After balancing the respective state interests, we hold that North Carolina law applies and that the circuit court erred in concluding otherwise. Accordingly, we reverse the decision of the circuit court and remand this case for further proceedings. Defendant’s second issue, concerning the effect of Michigan’s borrowing statute, MCL 600.5861; MSA 27A.5861, is now moot.

Reversed and remanded. We do not retain jurisdiction._

*95Mackenzie, J., concurred.

Currie’s major articles have been collected in a book, B. Currie, Selected Essays on the Conflict of Laws (1963).

See, e.g., Reich v Purcell, 67 Cal 2d 551; 432 P2d 727; 63 Cal Rptr 31 (1967); Melk v Sarahson, 49 NJ 226; 229 A2d 625 (1967); Tooker v Lopez, 24 NY2d 569; 249 NE2d 394; 301 NYS2d 519 (1969). New York’s adherence to interest analysis was sharply curtailed in favor of "narrow, policy-based rules” in Neumeier v Kuehner, 31 NY2d 121; 286 NE2d 454; 335 NYS2d 64 (1972).

See, e.g., Clark v Clark, 107 NH 351; 222 A2d 305 (1966); Woodward v Stewart, 104 RI 290; 243 A2d 917, cert dismissed, 393 US 957 (1968); Conklin v Horner, 38 Wis 2d 468; 157 NW2d 579 (1968). As to Leflar’s approach see generally, Leflar, ChoiceInñuencing Considerations in Conñicts Law, 41 NYU L R 267 (1966); Conñicts Laws: More on Choice-Inñuencing Considerations, 54 Calif L R 1584 (1966).

See, e.g., Wessling v Paris, 417 SW2d 259 (Ky, 1967); Balts v Balts, 273 Minn 419; 142 NW2d 66 (1966).
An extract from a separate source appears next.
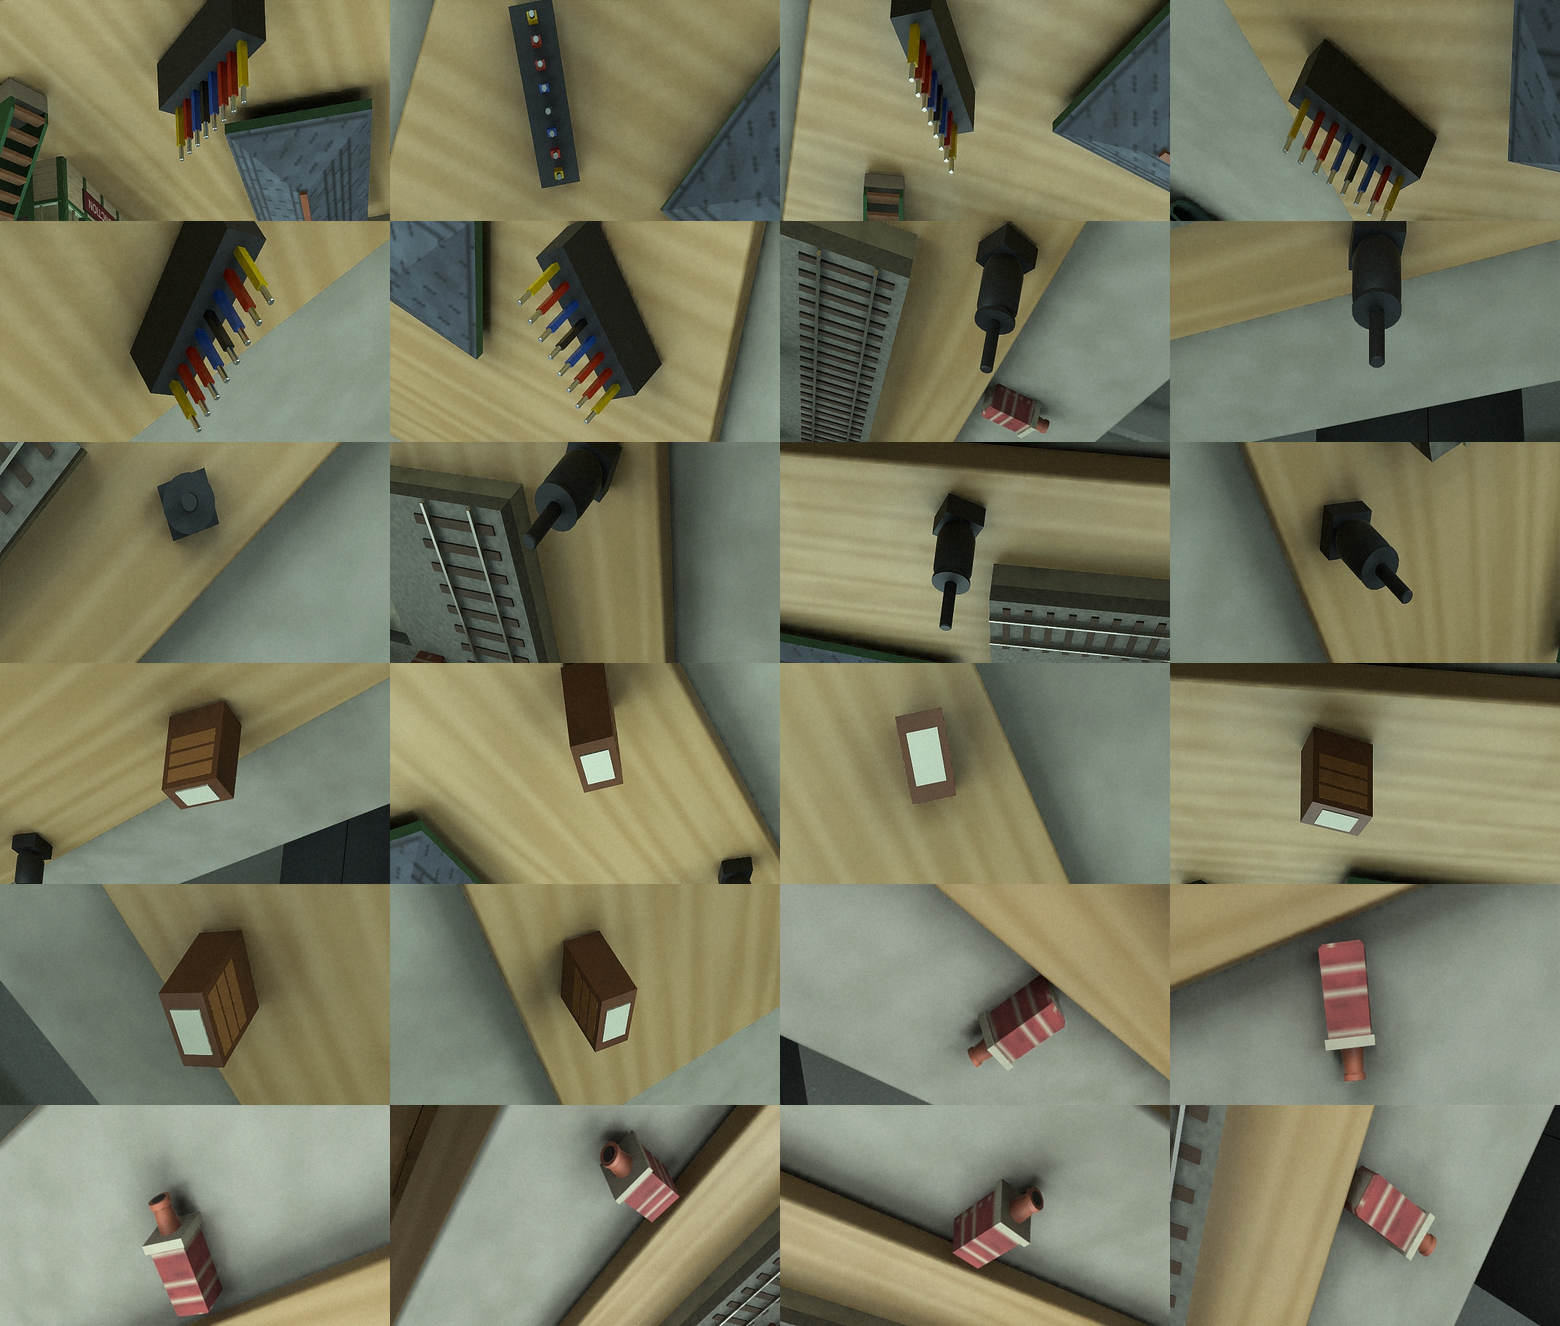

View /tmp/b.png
Plaintiff places undue emphasis on the fact that the author of Mahne is Judge James L. Ryan, a former justice of the Michigan Supreme Court. Judge Ryan was not part of the Williams-T.G. Kavanagh-Levin plurality in Sexton, supra, but rather a dissenter who favored the retention of lex loci delicti and reaffirmation of Abendschein v Farrell, supra. He was not a member of the Michigan Supreme Court when Olmstead was decided.

We question, but do not decide, whether such disparate treatment would survive constitutional scrutiny on equal protection grounds.

Plaintiff also alleges in his appeal that "the vehicle was manufactured, at least in part, in Michigan” and that "all the facts relating to the design of the 1980 Ford LTD occurred in Michigan.” These allegations are not contained in plaintiff’s complaint, nor are we directed to record evidence that supports them. Even if we were to assume the truth of these allegations, our analysis and disposition would not change.

Application of the substantive law of the jurisdiction where the tort occurred has been the unanimously accepted rule in Michigan from 1894 to 1969, beginning with Wingert v Wayne Circuit Judge, 101 Mich 395; 59 NW 662 (1894). It was applied in 1897 (Turner v St Clair Tunnel Co, 111 Mich 578, 584; 70 NW 146 [1897]); 1927 (Petrusha v Korinek, 237 Mich 583, 589-590; 213 NW 188 [1927]; 1933 (Perkins v Great Central Transport Corp, 262 Mich 616, 619-620; 247 NW 759 [1933]); 1935 (Hazard v Great Central Transport Corp, 270 Mich 60, 71; 258 NW 210 [1935]); 1936 (Eskovitz v Berger, 276 Mich 536, 540; 268 NW 883 [1936]); 1939 (Kaiser v North, 292 Mich 49, 54; 289 NW 325 [1939]); 1945 (Summar v Besser Mfg Co, 310 Mich 347, 352; 17 NW2d 209 [1945]); 1949 (Bostrom v Jennings, 326 Mich 146, 151; 40 NW2d 97 [1949]); 1962 (Goldberg v Koppy Tool & Die Co, 365 Mich 469, 472; 113 NW2d 770 [1962]); 1965 (Griggs v Griggs, 374 Mich 268, 270; 132 NW2d 163 [1965]); and, most significantly, 1969 (Abendschein v Farrell, 382 Mich 510, 516; 170 NW2d 137 [1969]).